Monday, January 21, 2008

Vegas, baby!

Thanks for all your thoughts and views.  They really helped.

I was really struggling with this.  I mean, I have never been a fan of LV Clinic.  I have said bad things about them.  I never ever seriously considered going there.  Ever.  Ever ever ever.

But, I have to say first of all, that it's wonderful that there are choices for me at all.  That after all my failures, there are clinics out there who are willing to work with me and whose RE's aren't just hooting in derision when I talk about cycling again.  I mean, sure, all of them mentioned DE as an option, but just as an option and didn't say another word when I said I hadn't quite decided yet but thought I might want to do another cycle with my own eggs first.

So, once again, this decision came down to WWTCCLR?  Not what would Jesus do, but what would the crazy cat lady regret?  See, oftentimes I project myself into the future, and imagine myself at 80 - childless, still single, miserable and the crazy cat lady of the neighborhood.  I imagine myself sitting there and regretting the decisions in my life which led me to becoming the crazy cat lady.

And it came to me, as a sort of peaceful KNOWING.  I would always regret not trying a different stim protocol, whereas I would not regret not doing another cycle at NY Clinic because I have already given them two shots.  So there's my answer - Vegas, baby!

I found out more information about the stim protocol and it seems to be indicated for women who are worse off than me, in terms of FSH or embryo quality or age, and then I thought, hey, wait a minute, I think failing 6 fresh IVF cycles qualifies me as pretty badly off.  So if this is their protocol of last resort, so be it.  Bring it on.  I don't know yet if I'm going to sign up for the study or not, or if I'm going to sign up for their two cycle plan or not.  That'll depend on the financials.  And I'm going to ask if I can make the CGH decision during the cycle, based on the number of embryos I have - for example, do it if I have 6 or more embryos, don't do it if I have 5 or less.  

All this is of course only if the FET fails.  I'm not writing it off.  But I've got to have a backup plan in place to stop me from falling apart if the embryo doesn't survive the thaw.  So there we are.  I'm going to Vegas! Maybe.

6 comments:

Anonymous said...

wooooo hoooooo! So glad you have a wonderful back up plan in place.
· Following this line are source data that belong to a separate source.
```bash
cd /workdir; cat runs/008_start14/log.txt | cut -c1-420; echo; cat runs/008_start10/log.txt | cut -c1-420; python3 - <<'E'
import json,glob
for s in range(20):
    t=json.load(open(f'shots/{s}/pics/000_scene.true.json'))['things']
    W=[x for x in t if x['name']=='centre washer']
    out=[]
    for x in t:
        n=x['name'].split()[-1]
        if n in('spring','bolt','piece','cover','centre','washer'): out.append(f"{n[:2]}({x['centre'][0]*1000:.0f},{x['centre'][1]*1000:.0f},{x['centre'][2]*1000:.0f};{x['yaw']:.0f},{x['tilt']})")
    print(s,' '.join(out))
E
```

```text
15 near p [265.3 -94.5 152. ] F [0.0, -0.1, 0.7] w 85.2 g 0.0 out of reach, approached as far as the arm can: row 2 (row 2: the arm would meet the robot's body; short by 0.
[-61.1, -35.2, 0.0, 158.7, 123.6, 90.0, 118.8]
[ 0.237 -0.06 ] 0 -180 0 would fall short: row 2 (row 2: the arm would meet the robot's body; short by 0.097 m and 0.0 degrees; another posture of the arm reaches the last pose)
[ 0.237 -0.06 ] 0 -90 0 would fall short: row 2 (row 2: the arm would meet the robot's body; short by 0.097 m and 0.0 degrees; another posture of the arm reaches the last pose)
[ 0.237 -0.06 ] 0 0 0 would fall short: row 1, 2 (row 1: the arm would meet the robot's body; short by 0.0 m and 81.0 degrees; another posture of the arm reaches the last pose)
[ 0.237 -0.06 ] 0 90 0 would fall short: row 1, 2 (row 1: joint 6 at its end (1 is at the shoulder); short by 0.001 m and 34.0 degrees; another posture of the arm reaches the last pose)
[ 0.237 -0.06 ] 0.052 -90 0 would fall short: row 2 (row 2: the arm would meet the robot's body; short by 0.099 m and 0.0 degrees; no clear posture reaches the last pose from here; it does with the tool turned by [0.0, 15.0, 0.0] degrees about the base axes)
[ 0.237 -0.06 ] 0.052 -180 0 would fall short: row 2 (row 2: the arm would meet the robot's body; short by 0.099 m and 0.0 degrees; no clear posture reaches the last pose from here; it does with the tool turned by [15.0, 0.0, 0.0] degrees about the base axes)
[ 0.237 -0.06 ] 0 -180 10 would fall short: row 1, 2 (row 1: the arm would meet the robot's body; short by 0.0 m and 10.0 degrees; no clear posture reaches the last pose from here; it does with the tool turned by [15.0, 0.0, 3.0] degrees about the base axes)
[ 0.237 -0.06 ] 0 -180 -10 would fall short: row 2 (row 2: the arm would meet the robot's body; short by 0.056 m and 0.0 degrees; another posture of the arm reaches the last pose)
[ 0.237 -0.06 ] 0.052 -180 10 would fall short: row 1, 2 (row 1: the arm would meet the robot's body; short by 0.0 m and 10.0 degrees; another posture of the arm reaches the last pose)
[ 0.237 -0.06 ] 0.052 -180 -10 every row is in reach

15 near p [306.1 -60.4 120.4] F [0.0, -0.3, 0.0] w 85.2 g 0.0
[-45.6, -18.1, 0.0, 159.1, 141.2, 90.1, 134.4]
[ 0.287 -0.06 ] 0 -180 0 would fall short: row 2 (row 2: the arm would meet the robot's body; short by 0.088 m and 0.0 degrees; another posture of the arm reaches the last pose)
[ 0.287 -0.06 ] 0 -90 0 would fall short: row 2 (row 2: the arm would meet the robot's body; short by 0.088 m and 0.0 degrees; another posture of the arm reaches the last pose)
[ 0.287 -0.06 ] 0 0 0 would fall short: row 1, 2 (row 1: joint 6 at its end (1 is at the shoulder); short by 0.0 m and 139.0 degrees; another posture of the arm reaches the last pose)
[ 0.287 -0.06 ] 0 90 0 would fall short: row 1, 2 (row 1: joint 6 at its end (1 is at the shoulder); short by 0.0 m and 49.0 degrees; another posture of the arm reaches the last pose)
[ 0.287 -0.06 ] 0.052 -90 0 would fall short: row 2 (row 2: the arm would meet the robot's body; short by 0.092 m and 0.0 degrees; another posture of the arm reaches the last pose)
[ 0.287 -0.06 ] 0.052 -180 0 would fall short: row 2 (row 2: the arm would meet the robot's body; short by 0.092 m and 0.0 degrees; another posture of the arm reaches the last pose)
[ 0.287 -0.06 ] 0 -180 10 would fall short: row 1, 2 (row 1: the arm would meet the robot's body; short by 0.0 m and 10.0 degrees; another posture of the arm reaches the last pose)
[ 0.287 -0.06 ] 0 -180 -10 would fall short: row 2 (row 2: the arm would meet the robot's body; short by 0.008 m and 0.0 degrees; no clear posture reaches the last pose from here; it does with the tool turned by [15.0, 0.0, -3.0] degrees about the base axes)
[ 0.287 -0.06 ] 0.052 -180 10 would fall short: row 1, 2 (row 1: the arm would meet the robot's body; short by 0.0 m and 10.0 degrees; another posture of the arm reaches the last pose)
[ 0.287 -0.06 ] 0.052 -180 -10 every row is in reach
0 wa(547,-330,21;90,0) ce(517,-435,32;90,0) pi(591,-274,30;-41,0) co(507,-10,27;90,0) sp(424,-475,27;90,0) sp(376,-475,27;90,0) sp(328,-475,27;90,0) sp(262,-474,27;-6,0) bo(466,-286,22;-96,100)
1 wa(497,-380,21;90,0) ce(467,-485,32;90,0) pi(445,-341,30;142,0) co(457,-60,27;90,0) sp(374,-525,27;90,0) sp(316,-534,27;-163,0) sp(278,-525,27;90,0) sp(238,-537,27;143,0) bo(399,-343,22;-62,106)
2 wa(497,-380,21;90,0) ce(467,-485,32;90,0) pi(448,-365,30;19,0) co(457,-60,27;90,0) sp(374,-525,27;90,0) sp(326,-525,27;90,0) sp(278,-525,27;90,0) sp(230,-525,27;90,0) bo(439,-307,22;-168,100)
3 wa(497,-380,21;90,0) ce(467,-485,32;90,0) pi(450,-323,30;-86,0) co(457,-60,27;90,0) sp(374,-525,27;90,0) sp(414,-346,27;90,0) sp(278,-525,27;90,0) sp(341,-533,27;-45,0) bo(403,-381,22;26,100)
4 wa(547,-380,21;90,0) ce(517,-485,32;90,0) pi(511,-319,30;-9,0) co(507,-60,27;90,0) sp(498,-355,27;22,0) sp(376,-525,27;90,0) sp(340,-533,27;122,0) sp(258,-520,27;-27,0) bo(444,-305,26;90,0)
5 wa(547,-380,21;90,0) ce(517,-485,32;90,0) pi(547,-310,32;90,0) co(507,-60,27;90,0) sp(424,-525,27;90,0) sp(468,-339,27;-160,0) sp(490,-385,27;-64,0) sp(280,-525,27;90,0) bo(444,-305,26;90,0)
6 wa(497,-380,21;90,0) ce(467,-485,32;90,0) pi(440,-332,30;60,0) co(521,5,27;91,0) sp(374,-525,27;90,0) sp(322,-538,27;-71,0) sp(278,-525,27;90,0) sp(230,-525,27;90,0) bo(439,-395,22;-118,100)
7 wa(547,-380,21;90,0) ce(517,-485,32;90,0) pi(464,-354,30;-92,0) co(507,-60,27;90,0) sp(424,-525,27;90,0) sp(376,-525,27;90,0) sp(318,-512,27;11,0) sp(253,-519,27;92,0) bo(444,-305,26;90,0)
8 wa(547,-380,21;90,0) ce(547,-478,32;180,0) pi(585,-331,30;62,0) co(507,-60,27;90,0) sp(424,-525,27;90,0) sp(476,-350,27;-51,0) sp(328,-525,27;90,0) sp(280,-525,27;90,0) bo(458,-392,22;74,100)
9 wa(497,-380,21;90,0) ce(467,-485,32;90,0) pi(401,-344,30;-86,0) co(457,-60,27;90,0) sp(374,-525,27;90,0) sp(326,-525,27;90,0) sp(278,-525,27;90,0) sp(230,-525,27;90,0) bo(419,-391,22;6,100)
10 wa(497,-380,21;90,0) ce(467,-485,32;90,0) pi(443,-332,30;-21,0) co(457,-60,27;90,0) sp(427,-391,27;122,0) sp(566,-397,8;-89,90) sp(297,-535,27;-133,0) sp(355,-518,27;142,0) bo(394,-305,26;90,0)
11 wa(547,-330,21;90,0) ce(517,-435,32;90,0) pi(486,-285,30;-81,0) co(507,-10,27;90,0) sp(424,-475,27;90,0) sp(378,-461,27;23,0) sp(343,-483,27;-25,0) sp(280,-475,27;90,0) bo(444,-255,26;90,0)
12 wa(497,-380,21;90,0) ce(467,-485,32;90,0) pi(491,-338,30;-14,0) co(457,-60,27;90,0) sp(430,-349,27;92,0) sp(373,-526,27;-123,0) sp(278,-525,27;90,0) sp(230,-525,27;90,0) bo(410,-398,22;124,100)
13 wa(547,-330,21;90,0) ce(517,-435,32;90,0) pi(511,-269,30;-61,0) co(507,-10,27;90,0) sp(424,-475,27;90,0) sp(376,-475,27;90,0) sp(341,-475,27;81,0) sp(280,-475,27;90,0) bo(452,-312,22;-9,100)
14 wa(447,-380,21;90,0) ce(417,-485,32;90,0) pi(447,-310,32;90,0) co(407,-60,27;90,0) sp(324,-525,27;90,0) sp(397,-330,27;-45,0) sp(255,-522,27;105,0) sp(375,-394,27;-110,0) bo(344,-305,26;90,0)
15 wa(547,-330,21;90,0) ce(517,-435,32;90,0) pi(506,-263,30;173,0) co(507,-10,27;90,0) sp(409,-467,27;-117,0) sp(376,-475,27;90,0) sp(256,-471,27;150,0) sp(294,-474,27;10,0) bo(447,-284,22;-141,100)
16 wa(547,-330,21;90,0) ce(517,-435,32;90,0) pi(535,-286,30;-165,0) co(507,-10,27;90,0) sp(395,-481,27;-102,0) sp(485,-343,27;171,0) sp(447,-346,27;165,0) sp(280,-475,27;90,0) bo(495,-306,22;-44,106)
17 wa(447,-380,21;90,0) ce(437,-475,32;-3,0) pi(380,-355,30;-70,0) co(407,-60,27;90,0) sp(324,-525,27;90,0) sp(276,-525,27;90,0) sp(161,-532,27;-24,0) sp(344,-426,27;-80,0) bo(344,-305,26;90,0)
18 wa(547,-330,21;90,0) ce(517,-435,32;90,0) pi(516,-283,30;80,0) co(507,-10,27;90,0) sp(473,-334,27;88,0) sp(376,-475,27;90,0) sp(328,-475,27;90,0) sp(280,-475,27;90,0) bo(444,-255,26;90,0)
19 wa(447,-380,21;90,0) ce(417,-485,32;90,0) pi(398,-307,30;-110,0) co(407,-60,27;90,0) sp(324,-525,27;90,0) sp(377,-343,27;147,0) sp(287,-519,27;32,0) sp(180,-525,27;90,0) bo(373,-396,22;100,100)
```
Not that you will need it at all- but you know I love me some plans.

xo

Serenity said...

YAY. I was just clicking over to tell you that I thought you should go with Vegas clinic because it sounded like a tailored protocol for YOU. Not a last resort.

I think it's worth a shot, really.

And I love that you have a backup plan.

Also - can I tell you how much I LOVE your strategy of WWTCCLR? It's perfect!

Gabby said...

Yay Sarah. I think this is a really good choice. I know a lot of people who have worked with Dr. F and really like him. BTW, he really is not a fan of immune treatments. I think he's probably the only doc related to this clinic who isn't into them. He'll only use them as a very last resort. IVFC has pretty good LV cycling groups that pop up and it's fun b/c you cycle with everyone at the same time so you'll have a group of women to hang with if you want to. Plus, LV is a pretty fun place. You'll also get the most detailed and organized calendar you've ever gotten of any clinic (I haven't cycled there but had a coupe of friends cycle at their various clinics). Good luck!

Anonymous said...

Sounds like a great plan! :)

Amy said...

I'm so glad you are going to give their protocol a shot!

Anonymous said...

Yippeee!!

Now, do we all get to vote on the LV baby's name, too??